Suit: NASA specialist axed over intelligent design

LOS ANGELES (AP) - NASA’s Jet Propulsion Laboratory has landed robotic explorers on the surface of Mars, sent probes to outer planets and operates a worldwide network of antennas that communicates with interplanetary spacecraft.

Its latest mission is defending itself in a workplace lawsuit filed by a former computer specialist who claims he was demoted _ and then let go _ for promoting his views on intelligent design, the belief that a higher power must have had a hand in creation because life is too complex to have developed through evolution alone.

David Coppedge, who worked as a “team lead” on the Cassini mission exploring Saturn and its many moons, alleges that he was discriminated against because he engaged his co-workers in conversations about intelligent design and handed out DVDs on the idea while at work. Coppedge lost his “team lead” title in 2009 and was let go last year after 15 years on the mission.

Opening statements are expected to begin Monday in Los Angeles Superior Court after two years of legal wrangling in a case that has generated interest among supporters of intelligent design. The Alliance Defense Fund, a Christian civil rights group, and the Discovery Institute, a proponent of intelligent design, are both supporting Coppedge’s case.

“It’s part of a pattern. There is basically a war on anyone who dissents from Darwin and we’ve seen that for several years,” said John West, associate director of Center for Science and Culture at the Seattle-based Discovery Institute. “This is free speech, freedom of conscience 101.”

The National Center for Science Education, which rejects intelligent design as thinly veiled creationism, is also watching the case and has posted all the legal filings on its website.

“It would be unfortunate if the court took what seems to be a fairly straightforward employment law case and allowed it to become this tangled mess of trying to adjudicate scientific matters,” said Josh Rosenau, NCSE’s programs and policy director. “It looks like a pretty straightforward case. The mission that he was working on was winding down and he was laid off.”

Coppedge’s attorney, William Becker, says his client was singled out by his bosses because they perceived his belief in intelligent design to be religious. Coppedge had a reputation around JPL as an evangelical Christian and other interactions with co-workers led some to label him as a Christian conservative, Becker said.

In the lawsuit, Coppedge says he believes other things also led to his demotion, including his support for a state ballot measure that sought to define marriage as limited to heterosexual couples and his request to rename the annual holiday party a “Christmas party.”

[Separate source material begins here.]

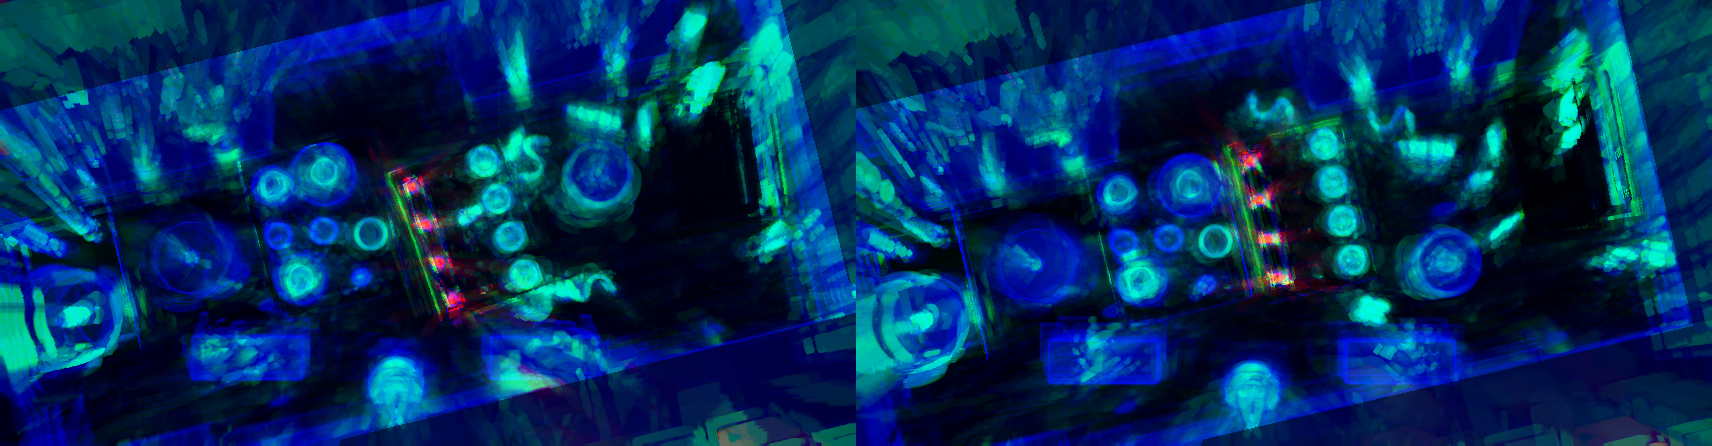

David had this reputation for being a Christian, for being a practicing one. He did not go around evangelizing or proselytizing. But if he found out that someone was a Christian he would say, `Oh that’s interesting, what denomination are you?’” Becker said.

“He’s not apologizing for who he is. He’s an evangelical Christian.”

In an emailed statement, JPL dismissed Coppedge’s claims. In court papers, lawyers for the California Institute of Technology, which manages JPL for NASA, said Coppedge received a written warning because his co-workers complained of harassment. They also said Coppedge lost his “team lead” status because of ongoing conflicts with others.

Caltech lawyers contend Coppedge was one of two Cassini technicians and among 246 JPL employees let go last year due to planned budget cuts.

While the case has attracted interest because of the controversial nature of intelligent design, it is at its heart a straightforward discrimination case, said Eugene Volokh, a professor of First Amendment law at the University of California, Los Angeles School of Law.

“The question is whether the plaintiff was fired simply because he was wasting people’s time and bothering them in ways that would have led him to being fired regardless of whether it was about religion or whether he was treated worse based on the religiosity of his beliefs,” said Volokh. “If he can show that, then he’s got a good case.”